Some comments on image data management…
High throughput imaging lets you collect tens of thousands of high-resolution tiff images per hour! That’s up to a TB of data per day! Although we purchased significant data storage for our new imaging and image analysis computers, it could quickly get used up if we don’t manage it carefully. Here are some best practices that the CSC will be enforcing:
- When users are trained, we will communicate these issues and show you how to save your data on your own portable drive.
- We recommend that you save very valuable data in two completely separate locations (e.g. a drive at your work desk, a drive you keep at home, and in the cloud).
- For user labs with more than 1TB of data on our computer, we will charge a fee per month that it sits there.
- Hopefully this motivates users to delete anything they no longer need (false starts, outdated experiments, etc).
- Note that it is also possible to delete the raw image files but keep the quantified analysis results and metadata, which are much smaller.
- Especially if our storage space is getting full, the CSC staff will periodically delete old data. For now, we are giving you a 1 year grace period from the time that the images are collected until the data get deleted. The Phenix was installed in spring 2022 so this means nothing will get forcibly deleted until 2023 – stay tuned for announcements as this evolves.
- The university offers help with data management in several capacities.
- Click here for an online textbook called “Data Management for Researchers” at the UC Library
- Please consult Christy, the UCSC research data librarian, to learn more! including about classes she teaches on this topic.
- The UC library offers several tools and tips.
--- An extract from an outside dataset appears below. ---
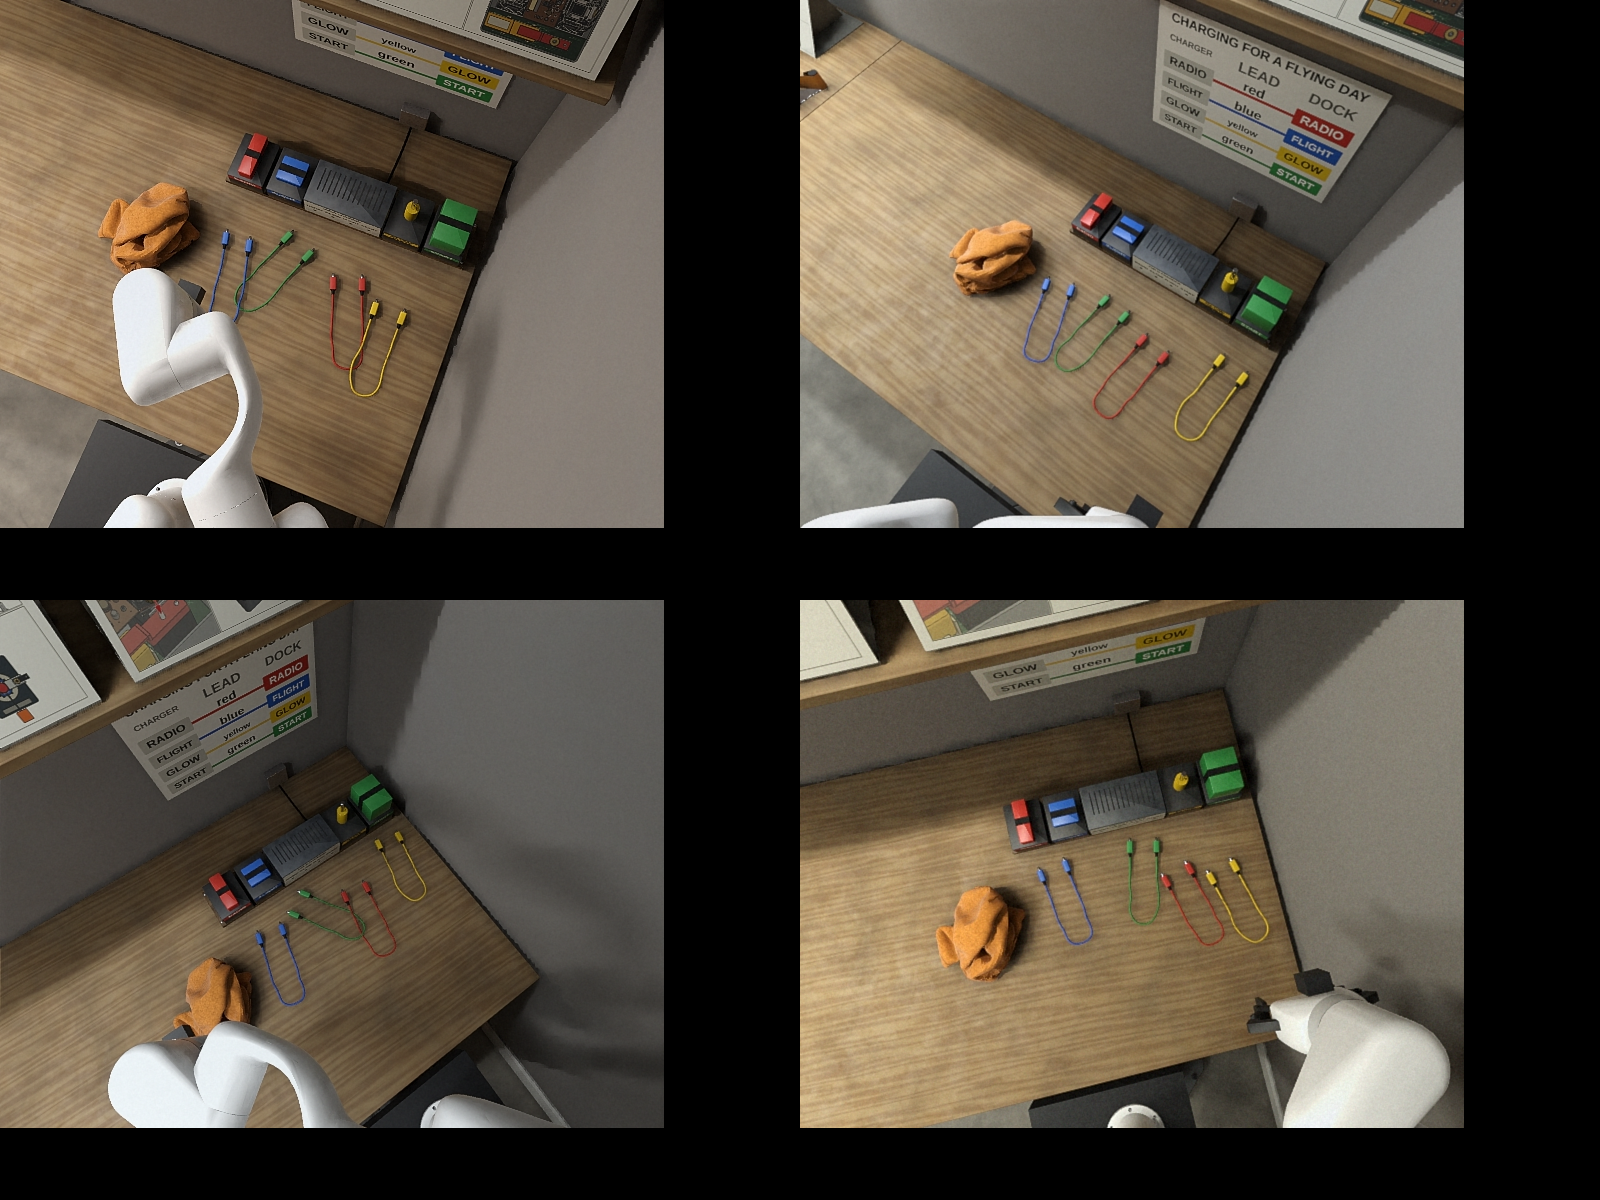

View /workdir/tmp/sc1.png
- DMPTool guides you through the process of developing a research data management plan. These are required for new NSF and NIH research grant submissions. DMPTool is offered by the California Digital Library, a division of UCOP. If you need any information during this process about the nature of the data collected by the CSC imagers, feel free to shoot us your questions. It’s in everybody’s best interests to have a good strategy in place before the data are generated. You can also request a “data consultation” by emailing research@library.ucsc.edu.
- Go to DRYAD for a place to save your already-published data where it will be publicly accessible. This service, from UC3 (University of California Curation Center), helps you meet mandates from grant agencies and publishers and also gets you a DOI for your dataset. Note that if your publications are not yet free of charge to the public, you can give them open access through UC’s open access tools and eScholarship.
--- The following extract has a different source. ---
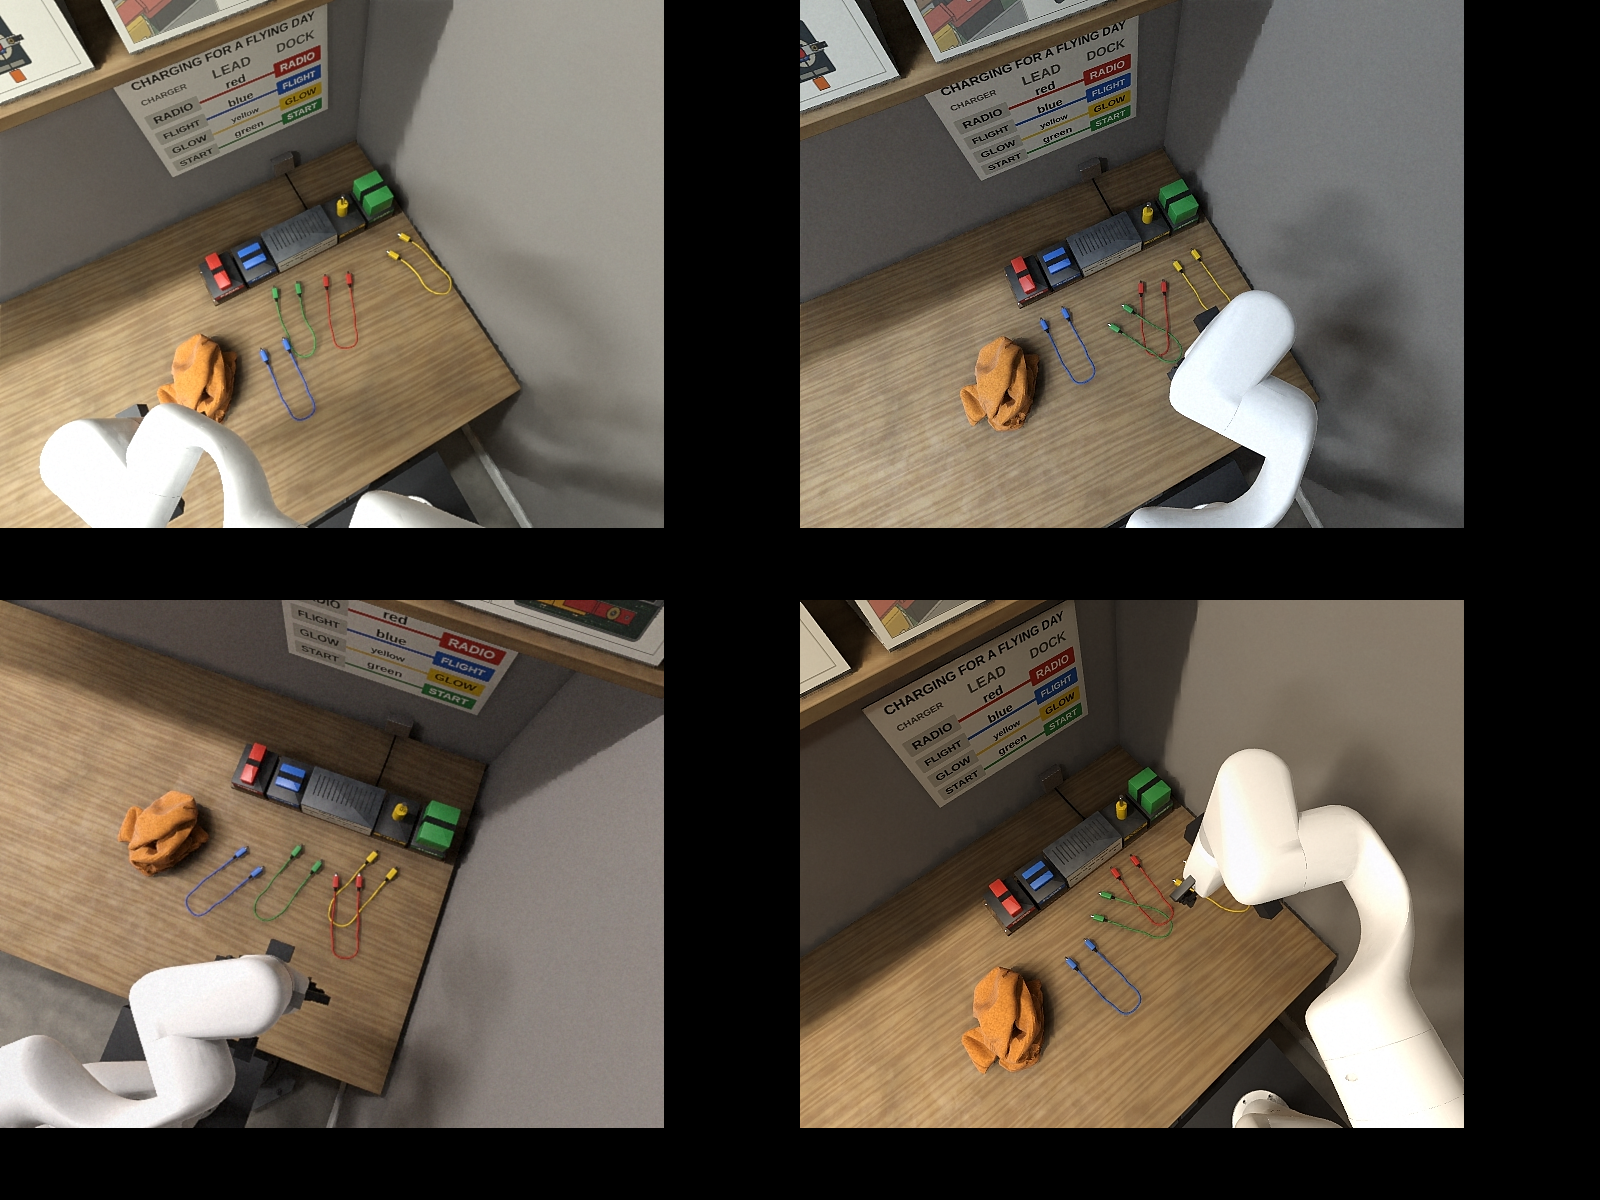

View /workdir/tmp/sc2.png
- For unpublished data, you can store it through Merritt, a paid service also from UC3. And FYI all sorts of unpublished data can get a persistent unique identifier using UC’s EZID tool.
- The CSC is working on data storage solutions for larger volumes of image data. This is a major effort that involves the whole university to try and modernize UCSC’s research data storage (and networking to connect us to storage locations). For more information, you can talk with Hart Hancock and Eric Shell. We recommend UCSC researchers to notify the leadership if their needs in this area are not currently being met, so that the university will take action towards a unified structural solution. So in this case, we’re asking you to not be patient while these resources evolve!